王たちの冠

所有したものに統率力と判断力を与える「王たちの冠」をマンパンの大魔王から取り戻すために長く険しい旅を続けていたあなた。シャムタンティの丘を超えてトレパーニを抜け、"魔の罠の都"カーレを脱出し、不毛の大地バクランドを越え、イルクララ湖を渡ったあなたは、ついに低地ザメンへとたどり着いた。あとは低地ザメンの先にあるマンパン砦に忍び込み、首尾よく「王たちの冠」を取り戻すのみ。しかし、マンパン砦は警備が厳重で忍び込むだけでも人苦労な上、うまくもぐりこんだとしてもマンパンの大魔王を探すのがまた大変。
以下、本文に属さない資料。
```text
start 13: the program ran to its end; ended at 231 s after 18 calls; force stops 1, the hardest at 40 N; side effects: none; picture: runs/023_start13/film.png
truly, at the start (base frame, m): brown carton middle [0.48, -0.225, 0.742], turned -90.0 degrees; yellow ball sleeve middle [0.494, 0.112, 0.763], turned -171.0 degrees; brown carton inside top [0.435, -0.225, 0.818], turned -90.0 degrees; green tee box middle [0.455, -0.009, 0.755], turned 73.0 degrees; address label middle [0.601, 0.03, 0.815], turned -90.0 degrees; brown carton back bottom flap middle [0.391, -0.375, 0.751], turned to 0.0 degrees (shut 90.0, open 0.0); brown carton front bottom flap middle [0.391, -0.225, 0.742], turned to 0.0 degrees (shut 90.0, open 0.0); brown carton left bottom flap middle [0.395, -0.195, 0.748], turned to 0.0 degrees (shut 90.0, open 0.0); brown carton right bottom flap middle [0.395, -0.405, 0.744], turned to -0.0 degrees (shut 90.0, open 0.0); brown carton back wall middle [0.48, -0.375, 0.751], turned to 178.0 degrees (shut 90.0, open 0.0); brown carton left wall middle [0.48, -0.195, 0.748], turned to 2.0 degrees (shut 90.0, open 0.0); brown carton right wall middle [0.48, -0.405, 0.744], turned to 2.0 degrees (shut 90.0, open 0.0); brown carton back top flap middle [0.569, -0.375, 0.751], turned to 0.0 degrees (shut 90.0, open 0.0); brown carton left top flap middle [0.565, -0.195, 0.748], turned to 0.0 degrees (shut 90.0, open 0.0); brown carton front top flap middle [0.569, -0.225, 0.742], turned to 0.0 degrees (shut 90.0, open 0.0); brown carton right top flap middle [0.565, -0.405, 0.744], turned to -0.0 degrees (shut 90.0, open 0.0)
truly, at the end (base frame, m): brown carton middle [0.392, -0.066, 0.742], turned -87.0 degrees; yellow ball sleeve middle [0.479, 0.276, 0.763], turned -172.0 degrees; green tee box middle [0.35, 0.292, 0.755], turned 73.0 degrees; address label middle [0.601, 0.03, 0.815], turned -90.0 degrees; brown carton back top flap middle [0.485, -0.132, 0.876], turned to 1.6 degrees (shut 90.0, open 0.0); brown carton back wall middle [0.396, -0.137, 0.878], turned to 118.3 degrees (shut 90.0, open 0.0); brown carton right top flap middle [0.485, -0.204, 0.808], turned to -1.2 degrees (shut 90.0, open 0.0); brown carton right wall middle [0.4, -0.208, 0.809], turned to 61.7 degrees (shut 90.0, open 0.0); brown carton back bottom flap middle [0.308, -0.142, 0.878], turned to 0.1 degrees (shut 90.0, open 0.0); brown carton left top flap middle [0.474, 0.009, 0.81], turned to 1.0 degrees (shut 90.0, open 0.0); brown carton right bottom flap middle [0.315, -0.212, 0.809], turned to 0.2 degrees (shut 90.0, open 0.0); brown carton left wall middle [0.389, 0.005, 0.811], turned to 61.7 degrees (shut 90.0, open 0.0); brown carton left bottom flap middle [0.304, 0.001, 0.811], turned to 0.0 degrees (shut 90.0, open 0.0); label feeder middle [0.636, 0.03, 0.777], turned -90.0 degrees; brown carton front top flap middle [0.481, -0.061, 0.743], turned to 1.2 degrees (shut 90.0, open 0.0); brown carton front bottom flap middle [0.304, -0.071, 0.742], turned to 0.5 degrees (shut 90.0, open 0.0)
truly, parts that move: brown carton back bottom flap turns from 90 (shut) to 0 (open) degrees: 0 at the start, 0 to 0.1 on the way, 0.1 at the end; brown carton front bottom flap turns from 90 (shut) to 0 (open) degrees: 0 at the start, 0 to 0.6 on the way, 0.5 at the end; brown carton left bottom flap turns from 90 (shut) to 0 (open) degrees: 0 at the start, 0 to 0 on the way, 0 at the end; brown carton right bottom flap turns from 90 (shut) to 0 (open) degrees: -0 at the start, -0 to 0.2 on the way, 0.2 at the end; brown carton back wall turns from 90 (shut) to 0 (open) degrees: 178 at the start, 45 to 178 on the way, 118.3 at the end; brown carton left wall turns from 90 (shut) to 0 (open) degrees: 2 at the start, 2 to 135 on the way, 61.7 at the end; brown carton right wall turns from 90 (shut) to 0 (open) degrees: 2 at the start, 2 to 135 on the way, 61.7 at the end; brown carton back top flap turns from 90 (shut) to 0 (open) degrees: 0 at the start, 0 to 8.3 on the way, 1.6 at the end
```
4つのスローベンドアはうかつに近づけば死を招くし、砦内部の連中たちは、時にはあなたに力を貸してくれることもあるが、大半はあなたに対して悪意的だ。あなたを守る女神リーブラの手も、砦の中には届かない。しかし、それでもあなたは負けるわけには行かない。期待に満ちた目であなたを送り出してくれたアナランドの人々を、決して裏切るわけにはいかないのだ。あなたは決意を胸に、ほとんど人の入り込まないような低地ザメンの山を登っていくのだった……

王たちの冠を取り戻すための主人公のたびもあとわずかとなりましたが、砦への道は非常に険しく、また砦に忍び込んでからも多くの困難が主人公を待ち受けています。
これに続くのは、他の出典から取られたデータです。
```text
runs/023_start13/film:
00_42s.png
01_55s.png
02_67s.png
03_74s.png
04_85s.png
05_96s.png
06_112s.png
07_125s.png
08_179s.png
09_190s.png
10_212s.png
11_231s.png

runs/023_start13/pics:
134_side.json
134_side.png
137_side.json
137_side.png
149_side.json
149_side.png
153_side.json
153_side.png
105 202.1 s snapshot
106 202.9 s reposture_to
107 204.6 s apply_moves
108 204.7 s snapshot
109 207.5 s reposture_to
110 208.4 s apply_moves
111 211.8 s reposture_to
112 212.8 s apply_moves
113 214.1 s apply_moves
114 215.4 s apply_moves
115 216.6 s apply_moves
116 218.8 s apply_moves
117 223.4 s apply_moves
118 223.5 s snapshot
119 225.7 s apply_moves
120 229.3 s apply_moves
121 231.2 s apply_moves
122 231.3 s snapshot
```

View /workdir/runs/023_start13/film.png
砦に至るまでのたびでは、シーサテュロスジブ・ジブ、聖人コレタスといった面々との出会いが待っています。彼らの中には主人公の手助けをしてくれる者もおり、彼らと友好関係を築くことが冒険成功の第一歩となります。

マンパン砦ではリーブラの加護も届かず、自分ひとりの力で先への扉を発見し、砦の奥深くへと侵入していかなければなりません。七匹の大蛇を全て討伐していればアナランド人だと気がつかれることもなく冒険を進めることも可能ですが、逆に討ち漏らしがある場合は砦内部で痛い目にあうかもしれません。ブラックエルフレッドアイマカリティックや拷問の名手ナッガマンテなどの危険な、あるいは傲慢な輩があちらこちらで見受けられるこの砦では、一見誰も信頼できないように見えますが、砦内部をよく探索してみればあなたに力を貸してくれる篤志家と出会えることもあるでしょう。
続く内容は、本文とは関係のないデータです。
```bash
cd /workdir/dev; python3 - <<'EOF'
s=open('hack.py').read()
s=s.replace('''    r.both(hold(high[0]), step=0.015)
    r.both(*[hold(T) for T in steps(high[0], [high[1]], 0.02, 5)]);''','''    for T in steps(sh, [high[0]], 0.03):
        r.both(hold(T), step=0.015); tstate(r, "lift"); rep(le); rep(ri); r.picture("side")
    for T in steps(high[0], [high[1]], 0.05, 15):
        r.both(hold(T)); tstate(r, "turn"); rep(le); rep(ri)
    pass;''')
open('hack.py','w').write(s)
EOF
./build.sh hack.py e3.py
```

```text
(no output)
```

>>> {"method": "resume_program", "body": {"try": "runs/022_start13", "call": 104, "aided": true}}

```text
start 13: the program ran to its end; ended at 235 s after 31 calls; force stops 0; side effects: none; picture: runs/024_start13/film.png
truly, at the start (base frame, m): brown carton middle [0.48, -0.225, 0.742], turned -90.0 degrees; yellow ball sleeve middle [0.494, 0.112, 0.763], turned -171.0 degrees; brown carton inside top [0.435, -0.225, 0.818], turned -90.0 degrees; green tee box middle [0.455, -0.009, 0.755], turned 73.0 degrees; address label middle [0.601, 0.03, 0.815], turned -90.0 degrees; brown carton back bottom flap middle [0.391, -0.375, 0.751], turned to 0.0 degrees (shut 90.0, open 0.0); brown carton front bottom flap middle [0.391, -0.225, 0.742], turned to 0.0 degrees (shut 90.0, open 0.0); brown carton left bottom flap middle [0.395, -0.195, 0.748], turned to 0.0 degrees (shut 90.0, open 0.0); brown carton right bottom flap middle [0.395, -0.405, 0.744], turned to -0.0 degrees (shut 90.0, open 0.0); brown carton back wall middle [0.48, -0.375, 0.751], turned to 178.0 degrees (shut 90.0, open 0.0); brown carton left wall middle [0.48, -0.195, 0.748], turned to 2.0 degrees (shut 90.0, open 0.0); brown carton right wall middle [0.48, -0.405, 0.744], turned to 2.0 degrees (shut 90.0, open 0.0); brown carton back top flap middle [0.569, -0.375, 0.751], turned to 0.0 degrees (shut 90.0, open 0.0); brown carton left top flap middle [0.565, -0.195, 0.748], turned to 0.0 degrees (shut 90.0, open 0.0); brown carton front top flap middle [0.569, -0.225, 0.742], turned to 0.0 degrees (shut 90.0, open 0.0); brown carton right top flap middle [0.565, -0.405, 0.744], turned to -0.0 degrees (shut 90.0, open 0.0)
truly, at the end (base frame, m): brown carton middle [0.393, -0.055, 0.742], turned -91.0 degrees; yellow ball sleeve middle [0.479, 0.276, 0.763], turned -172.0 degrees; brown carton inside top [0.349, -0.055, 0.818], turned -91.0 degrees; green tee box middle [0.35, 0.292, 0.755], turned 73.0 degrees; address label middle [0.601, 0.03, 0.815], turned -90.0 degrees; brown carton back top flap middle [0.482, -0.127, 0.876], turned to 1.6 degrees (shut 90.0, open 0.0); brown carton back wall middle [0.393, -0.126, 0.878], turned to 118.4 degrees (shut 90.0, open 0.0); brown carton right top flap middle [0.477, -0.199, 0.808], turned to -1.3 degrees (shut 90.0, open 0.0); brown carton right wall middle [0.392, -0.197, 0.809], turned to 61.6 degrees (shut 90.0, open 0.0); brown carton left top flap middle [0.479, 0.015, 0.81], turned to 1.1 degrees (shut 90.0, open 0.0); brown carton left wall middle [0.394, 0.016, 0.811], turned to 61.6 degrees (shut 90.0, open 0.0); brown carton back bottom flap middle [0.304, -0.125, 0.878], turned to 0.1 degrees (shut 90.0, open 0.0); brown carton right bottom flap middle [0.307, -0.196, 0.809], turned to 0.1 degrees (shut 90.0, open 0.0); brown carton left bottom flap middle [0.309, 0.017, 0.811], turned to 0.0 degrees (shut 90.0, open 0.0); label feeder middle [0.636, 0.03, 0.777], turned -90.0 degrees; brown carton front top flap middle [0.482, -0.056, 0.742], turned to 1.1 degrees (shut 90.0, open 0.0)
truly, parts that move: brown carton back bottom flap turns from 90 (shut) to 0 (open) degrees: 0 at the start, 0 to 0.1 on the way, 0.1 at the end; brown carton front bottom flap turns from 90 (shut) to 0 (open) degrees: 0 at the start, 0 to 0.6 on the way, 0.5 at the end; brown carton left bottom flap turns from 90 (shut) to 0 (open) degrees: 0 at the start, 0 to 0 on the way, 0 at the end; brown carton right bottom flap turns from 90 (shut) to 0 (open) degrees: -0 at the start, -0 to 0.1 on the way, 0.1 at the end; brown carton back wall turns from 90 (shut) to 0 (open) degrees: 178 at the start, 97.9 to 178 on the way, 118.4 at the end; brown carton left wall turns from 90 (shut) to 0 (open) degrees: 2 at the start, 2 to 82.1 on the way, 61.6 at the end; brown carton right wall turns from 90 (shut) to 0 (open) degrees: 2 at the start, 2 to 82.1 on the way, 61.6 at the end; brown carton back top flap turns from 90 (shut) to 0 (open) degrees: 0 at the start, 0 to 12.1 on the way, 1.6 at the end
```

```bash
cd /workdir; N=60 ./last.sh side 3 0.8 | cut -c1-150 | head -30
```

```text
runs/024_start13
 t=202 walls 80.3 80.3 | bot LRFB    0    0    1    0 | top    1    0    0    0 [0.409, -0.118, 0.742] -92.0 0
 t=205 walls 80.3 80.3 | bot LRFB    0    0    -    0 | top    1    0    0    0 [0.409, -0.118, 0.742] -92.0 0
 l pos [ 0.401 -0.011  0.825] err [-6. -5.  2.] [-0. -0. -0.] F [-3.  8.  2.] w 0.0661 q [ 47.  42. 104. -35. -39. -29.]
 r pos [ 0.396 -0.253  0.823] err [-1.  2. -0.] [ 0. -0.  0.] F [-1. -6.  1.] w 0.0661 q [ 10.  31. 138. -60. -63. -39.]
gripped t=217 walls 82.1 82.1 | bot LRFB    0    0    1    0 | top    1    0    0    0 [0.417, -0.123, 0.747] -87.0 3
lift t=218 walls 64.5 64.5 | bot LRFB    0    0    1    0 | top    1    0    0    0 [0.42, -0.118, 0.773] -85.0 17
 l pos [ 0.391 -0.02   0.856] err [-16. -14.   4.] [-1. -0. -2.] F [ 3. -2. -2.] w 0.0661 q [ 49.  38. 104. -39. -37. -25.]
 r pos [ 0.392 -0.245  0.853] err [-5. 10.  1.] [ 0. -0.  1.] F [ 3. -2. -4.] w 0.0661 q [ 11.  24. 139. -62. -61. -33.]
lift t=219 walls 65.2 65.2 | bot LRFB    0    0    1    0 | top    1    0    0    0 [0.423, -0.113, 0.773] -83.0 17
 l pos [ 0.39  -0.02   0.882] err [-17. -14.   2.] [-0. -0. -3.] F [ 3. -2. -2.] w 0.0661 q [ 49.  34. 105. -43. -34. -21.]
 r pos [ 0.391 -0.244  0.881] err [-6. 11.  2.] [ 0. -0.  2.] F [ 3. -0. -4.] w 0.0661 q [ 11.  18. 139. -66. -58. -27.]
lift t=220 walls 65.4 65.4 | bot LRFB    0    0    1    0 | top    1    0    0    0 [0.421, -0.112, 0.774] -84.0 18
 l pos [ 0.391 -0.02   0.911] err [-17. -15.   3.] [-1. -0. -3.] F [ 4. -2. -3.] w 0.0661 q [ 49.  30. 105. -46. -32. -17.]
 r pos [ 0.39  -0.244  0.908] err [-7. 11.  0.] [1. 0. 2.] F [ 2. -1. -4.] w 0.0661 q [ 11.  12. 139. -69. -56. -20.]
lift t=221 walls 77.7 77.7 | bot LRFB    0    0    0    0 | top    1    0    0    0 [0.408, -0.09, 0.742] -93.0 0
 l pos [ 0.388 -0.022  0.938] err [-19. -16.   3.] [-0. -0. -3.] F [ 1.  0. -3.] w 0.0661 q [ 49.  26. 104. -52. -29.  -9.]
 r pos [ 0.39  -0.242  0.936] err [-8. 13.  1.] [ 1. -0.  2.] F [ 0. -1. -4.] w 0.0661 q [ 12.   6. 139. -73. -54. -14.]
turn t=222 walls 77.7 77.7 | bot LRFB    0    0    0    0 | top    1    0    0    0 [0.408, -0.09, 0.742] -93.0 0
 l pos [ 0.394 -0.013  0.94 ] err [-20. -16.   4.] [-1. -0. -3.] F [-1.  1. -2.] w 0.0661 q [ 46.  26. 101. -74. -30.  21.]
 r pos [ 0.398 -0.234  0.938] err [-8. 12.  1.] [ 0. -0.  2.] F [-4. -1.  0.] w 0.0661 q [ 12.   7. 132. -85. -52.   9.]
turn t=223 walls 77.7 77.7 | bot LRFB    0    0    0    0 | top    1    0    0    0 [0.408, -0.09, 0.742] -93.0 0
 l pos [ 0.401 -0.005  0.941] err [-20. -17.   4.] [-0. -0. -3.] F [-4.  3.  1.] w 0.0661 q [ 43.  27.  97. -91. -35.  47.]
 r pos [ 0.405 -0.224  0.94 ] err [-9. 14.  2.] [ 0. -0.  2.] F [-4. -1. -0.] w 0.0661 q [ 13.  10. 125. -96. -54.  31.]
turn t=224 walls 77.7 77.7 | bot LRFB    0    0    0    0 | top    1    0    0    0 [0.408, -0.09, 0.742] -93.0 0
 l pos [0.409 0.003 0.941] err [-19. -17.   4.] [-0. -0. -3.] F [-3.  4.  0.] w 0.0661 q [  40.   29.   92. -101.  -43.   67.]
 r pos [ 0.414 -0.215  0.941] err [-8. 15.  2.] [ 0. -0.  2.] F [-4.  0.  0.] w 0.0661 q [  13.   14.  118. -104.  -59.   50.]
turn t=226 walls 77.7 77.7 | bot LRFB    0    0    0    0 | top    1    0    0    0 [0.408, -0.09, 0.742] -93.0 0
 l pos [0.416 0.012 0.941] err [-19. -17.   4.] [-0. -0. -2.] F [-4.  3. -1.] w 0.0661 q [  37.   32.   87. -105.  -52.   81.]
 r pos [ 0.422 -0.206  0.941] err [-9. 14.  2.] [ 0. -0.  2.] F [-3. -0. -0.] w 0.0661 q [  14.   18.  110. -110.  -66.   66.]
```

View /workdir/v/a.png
さて、砦の本丸にたどり着くために最も厄介な仕掛けが、魔法で閉ざされた4つのスローベン・ドアです。この扉は何の変哲もない見た目に反して非常に危険なもので、無理やり通り抜けようとすると悲惨な結末を迎えることになります。扉のあけ方は砦の内部に住むさまざまな人物に尋ねることも可能ですが、この砦内部の住民が食わせ物で、中には嘘の合言葉を教える不貞な輩もいます。

ここまでくると通常の戦闘で命を落とすことは余りありません。その代わりに不適切な魔法の使用や、必要なアイテムを持っていないことによるバッドエンドに苦しめられることでしょう。3巻までの振る舞いによっては4巻でいくら頑張ろうとどうしようもなくなる、などという事態に陥ることもあるので、ゲームに行き詰った場合は以前の巻からやり直すことをオススメします。

挿絵の一つ。うかつに近づくと死を招く。

そしてゲーム終盤ではいよいよ謎の魔法「ZED」の秘密が明かされます。非常に強力ですが、使い方次第では取り返しの付かないことになる場合もあるので、魔法の使用の際には細心の注意を払うようにしましょう。

マンパンの大魔王の最期については評価が分かれるところです。いわゆるラスボスにしてはやられ方があっさりしすぎているという見方もできますが、一度大魔王のもとを素通りさせるという演出は良くできたものだと思います。

最後に攻略のヒントを1つ。自分の信仰する神は、軽々に変えないほうが身のためですよ。